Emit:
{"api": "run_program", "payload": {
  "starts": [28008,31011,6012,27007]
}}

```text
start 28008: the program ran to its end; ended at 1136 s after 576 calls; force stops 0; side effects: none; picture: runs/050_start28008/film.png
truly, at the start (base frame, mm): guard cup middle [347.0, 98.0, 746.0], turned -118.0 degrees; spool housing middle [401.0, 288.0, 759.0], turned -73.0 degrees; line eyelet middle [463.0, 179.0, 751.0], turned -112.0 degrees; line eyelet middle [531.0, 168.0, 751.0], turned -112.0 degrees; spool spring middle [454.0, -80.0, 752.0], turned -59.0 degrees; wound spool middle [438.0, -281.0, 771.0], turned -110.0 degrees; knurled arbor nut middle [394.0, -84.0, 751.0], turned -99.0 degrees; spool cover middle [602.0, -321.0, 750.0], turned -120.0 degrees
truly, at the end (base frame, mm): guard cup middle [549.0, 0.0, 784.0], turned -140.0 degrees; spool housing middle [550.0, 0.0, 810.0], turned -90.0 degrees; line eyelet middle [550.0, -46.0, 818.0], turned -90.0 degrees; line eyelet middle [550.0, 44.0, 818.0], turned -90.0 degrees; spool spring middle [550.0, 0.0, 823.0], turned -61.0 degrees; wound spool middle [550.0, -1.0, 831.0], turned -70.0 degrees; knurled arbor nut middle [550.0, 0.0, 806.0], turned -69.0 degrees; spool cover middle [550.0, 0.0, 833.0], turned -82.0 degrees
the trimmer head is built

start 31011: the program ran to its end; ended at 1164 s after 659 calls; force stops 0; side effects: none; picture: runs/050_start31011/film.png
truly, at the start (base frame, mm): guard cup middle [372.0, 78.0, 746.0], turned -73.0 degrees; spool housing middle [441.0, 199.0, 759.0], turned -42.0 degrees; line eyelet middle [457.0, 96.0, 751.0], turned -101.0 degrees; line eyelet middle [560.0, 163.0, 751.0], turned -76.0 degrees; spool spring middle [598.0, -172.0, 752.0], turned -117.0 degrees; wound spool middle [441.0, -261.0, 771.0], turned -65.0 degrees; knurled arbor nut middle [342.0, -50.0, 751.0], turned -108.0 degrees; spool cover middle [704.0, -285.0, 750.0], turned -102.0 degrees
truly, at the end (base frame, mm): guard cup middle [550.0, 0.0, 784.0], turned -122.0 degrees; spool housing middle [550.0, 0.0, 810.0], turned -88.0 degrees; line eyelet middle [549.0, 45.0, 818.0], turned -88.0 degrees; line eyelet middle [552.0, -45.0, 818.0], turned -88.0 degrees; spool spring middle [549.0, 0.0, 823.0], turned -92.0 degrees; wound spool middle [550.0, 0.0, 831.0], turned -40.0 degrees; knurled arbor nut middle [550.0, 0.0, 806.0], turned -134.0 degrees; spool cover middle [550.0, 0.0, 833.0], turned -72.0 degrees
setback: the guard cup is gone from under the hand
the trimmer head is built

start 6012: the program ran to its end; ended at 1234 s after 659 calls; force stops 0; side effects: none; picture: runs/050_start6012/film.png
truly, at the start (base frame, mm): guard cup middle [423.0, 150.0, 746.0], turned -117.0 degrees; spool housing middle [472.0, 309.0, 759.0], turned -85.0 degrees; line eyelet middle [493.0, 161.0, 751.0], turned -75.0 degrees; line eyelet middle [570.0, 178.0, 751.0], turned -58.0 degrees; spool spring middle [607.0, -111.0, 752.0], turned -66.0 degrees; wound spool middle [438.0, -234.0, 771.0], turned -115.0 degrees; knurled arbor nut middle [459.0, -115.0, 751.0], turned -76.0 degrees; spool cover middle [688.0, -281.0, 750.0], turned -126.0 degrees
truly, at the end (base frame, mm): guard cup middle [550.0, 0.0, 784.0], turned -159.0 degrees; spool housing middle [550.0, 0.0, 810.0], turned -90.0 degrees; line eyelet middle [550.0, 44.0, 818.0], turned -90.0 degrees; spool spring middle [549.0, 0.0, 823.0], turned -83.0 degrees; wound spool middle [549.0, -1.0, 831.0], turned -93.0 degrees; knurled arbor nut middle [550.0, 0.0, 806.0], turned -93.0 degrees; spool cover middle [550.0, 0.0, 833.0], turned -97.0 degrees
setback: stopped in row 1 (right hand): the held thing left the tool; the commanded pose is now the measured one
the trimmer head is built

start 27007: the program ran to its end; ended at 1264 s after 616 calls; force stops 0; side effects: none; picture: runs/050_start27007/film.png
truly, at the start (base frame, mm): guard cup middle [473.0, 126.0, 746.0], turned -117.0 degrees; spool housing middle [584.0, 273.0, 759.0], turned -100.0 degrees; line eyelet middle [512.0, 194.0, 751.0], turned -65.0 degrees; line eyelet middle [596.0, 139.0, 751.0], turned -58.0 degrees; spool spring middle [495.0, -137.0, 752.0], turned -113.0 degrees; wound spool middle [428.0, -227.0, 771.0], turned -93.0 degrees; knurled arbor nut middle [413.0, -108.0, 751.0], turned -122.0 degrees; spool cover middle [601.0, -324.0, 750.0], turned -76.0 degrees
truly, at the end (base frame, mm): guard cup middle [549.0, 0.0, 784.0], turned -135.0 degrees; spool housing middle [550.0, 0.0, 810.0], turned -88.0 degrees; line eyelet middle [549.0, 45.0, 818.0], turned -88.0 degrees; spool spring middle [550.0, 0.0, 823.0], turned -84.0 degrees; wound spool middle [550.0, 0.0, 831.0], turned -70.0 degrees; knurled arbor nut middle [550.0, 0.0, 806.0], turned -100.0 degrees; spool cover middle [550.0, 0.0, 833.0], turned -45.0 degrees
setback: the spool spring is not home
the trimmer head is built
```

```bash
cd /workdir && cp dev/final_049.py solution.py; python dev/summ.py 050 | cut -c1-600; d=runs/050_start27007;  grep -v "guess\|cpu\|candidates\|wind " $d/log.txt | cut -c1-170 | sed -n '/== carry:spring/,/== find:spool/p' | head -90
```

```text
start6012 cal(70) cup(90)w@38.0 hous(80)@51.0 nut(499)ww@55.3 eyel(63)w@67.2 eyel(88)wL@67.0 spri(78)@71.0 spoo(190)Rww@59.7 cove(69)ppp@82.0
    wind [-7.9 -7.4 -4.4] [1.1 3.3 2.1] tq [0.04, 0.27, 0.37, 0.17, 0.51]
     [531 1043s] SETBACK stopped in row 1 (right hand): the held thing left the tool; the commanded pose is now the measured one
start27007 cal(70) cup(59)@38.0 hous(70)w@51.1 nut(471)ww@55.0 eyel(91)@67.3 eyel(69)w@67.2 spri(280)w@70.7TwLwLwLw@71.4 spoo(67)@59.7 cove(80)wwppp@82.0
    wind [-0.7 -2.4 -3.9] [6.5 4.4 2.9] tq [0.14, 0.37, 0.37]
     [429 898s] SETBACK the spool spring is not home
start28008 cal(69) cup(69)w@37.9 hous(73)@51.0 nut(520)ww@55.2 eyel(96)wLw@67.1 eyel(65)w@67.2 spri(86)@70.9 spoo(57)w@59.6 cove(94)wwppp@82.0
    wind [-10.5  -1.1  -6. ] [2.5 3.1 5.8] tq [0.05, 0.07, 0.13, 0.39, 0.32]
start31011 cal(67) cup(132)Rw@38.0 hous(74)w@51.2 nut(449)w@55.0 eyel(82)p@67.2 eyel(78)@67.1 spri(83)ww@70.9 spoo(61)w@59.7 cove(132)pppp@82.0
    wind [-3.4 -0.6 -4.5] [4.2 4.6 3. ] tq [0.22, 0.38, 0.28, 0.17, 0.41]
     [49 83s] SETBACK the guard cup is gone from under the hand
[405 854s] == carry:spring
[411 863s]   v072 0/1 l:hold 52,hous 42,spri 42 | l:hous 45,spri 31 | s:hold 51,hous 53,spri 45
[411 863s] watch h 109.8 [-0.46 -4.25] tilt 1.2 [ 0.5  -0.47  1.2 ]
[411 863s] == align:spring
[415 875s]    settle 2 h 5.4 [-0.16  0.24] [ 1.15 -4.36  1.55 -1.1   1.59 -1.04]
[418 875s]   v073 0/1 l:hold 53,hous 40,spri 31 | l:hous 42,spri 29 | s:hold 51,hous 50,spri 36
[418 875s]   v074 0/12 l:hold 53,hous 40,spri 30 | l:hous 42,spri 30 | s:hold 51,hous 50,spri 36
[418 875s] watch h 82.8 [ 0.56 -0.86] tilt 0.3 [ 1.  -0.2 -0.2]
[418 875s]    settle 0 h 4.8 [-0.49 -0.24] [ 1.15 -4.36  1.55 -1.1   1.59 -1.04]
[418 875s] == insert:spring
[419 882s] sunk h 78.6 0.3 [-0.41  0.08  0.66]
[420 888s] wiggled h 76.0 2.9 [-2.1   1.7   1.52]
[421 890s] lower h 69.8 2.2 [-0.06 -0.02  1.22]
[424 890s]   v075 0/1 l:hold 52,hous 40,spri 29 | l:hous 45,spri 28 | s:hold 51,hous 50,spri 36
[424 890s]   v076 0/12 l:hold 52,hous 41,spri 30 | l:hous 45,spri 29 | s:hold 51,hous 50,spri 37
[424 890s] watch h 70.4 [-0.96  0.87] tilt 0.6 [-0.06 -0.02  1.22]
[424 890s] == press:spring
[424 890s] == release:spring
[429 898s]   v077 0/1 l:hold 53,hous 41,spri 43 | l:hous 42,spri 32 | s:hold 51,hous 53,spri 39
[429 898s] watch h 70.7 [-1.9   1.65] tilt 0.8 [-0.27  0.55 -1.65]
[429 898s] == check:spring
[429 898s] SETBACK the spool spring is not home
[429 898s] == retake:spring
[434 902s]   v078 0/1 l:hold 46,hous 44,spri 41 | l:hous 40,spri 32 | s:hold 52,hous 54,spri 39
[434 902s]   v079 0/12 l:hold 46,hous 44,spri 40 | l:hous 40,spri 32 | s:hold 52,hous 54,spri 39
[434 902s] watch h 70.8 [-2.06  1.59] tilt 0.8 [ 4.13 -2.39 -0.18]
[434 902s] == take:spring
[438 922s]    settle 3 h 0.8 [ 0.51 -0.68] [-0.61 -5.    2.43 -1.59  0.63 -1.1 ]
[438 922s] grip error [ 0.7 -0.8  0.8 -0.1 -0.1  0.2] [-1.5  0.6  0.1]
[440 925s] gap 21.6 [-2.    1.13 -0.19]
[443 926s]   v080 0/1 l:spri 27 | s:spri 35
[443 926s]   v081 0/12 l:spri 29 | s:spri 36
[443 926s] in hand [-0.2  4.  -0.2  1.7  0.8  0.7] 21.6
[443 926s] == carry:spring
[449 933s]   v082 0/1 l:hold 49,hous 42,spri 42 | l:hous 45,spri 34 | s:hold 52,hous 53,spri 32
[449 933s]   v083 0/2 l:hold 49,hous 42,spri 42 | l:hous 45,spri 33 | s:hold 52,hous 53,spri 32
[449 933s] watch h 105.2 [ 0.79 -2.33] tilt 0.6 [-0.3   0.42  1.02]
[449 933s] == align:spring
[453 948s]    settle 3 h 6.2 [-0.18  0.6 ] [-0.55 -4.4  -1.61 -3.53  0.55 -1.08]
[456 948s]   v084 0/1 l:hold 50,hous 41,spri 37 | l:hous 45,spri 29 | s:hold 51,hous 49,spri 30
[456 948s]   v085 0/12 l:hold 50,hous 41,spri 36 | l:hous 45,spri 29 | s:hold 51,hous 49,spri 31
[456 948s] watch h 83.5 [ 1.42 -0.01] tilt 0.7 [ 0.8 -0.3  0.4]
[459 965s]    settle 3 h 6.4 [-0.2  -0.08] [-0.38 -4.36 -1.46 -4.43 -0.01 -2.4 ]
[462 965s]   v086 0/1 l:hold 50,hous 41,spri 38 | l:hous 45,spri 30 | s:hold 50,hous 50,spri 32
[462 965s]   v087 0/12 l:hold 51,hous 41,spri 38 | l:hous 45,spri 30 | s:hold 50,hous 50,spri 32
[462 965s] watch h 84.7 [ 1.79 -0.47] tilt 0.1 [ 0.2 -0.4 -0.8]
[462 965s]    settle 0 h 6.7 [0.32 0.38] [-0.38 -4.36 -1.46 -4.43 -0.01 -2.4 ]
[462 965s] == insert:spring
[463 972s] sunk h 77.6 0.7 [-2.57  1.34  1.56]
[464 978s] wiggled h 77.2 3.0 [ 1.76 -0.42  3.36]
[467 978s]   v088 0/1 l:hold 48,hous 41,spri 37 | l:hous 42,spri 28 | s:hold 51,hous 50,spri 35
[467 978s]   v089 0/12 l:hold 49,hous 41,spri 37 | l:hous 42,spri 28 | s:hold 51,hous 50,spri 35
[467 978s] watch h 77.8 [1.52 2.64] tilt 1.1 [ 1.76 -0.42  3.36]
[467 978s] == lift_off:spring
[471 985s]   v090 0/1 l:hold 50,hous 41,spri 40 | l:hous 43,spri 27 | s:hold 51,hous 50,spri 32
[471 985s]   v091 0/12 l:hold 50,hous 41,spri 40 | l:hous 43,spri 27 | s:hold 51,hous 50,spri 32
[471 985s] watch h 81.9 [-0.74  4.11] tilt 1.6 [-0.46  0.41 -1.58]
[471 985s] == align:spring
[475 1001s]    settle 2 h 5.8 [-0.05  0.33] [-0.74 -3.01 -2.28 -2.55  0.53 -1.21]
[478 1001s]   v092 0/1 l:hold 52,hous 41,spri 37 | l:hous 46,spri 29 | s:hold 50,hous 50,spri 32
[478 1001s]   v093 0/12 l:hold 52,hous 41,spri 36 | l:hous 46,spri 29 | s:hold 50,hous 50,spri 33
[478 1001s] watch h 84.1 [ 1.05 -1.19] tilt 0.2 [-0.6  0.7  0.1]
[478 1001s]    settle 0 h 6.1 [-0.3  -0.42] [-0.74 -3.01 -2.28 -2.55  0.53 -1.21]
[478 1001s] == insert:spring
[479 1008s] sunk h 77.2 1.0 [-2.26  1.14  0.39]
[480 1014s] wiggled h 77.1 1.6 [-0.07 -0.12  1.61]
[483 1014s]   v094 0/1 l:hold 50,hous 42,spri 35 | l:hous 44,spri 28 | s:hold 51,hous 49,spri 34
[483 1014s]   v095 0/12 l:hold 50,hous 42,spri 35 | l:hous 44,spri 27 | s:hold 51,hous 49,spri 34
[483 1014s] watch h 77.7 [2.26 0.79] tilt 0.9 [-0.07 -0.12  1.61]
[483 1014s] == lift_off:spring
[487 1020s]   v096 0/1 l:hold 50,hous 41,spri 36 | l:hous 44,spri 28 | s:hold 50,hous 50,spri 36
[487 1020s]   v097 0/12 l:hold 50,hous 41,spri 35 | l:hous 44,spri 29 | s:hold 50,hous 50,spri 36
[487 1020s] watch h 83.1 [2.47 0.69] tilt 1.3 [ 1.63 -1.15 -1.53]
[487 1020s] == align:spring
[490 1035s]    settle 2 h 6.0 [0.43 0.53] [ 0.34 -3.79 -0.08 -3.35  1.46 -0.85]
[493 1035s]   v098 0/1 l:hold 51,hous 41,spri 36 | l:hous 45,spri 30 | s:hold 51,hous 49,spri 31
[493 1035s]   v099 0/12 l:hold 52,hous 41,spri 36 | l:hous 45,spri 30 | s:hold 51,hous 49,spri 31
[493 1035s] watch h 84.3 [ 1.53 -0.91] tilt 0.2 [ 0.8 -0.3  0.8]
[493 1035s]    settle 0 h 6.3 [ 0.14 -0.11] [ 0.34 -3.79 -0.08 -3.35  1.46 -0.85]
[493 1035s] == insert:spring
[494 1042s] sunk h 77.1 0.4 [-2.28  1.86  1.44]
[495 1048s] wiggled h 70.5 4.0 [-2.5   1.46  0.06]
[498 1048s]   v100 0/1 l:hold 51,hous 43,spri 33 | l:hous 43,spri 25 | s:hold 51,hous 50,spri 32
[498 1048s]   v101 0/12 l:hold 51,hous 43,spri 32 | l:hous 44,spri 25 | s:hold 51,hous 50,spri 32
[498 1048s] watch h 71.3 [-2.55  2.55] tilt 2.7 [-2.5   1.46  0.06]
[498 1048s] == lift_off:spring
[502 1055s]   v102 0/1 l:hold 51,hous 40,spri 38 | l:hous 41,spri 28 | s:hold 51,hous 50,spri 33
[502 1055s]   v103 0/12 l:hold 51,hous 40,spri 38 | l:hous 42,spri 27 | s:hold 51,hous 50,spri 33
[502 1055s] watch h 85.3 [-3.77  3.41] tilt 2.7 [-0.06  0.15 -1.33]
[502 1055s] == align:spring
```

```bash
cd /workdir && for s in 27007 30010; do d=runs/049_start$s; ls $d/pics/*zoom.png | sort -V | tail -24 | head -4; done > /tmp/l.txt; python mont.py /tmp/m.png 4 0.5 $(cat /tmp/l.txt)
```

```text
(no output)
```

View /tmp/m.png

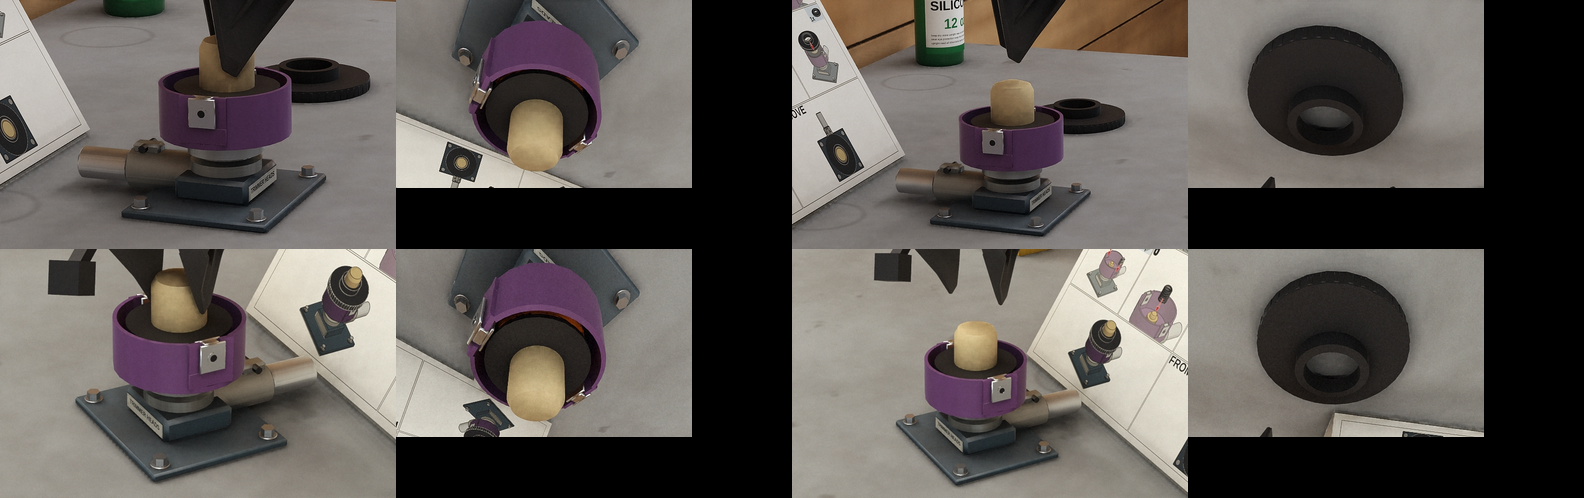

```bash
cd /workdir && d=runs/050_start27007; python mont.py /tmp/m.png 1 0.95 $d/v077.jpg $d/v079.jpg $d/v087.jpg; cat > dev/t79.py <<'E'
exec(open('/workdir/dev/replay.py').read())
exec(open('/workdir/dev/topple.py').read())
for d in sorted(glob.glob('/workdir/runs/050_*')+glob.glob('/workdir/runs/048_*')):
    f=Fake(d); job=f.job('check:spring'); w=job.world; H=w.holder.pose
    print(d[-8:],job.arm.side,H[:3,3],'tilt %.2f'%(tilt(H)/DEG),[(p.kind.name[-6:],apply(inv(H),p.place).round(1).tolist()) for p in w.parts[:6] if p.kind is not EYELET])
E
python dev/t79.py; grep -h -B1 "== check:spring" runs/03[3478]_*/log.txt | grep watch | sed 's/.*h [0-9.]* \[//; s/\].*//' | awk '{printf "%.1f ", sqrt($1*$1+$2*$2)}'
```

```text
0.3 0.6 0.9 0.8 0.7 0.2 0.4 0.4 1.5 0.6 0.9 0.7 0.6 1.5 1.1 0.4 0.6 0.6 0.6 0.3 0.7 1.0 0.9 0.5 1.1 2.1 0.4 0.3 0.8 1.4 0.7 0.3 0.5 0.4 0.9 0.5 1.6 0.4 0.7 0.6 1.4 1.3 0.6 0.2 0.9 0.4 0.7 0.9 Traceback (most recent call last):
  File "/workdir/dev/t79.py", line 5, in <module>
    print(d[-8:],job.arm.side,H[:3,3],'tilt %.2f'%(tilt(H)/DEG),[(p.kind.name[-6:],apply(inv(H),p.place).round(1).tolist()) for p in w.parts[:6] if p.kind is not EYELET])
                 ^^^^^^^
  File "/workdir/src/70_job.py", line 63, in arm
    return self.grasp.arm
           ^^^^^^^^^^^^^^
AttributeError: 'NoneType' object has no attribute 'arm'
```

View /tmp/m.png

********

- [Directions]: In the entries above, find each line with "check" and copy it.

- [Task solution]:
[429 898s] == check:spring
    f=Fake(d); job=f.job('check:spring'); w=job.world; H=w.holder.pose
python dev/t79.py; grep -h -B1 "== check:spring" runs/03[3478]_*/log.txt | grep watch | sed 's/.*h [0-9.]* \[//; s/\].*//' | awk '{printf "%.1f ", sqrt($1*$1+$2*$2)}'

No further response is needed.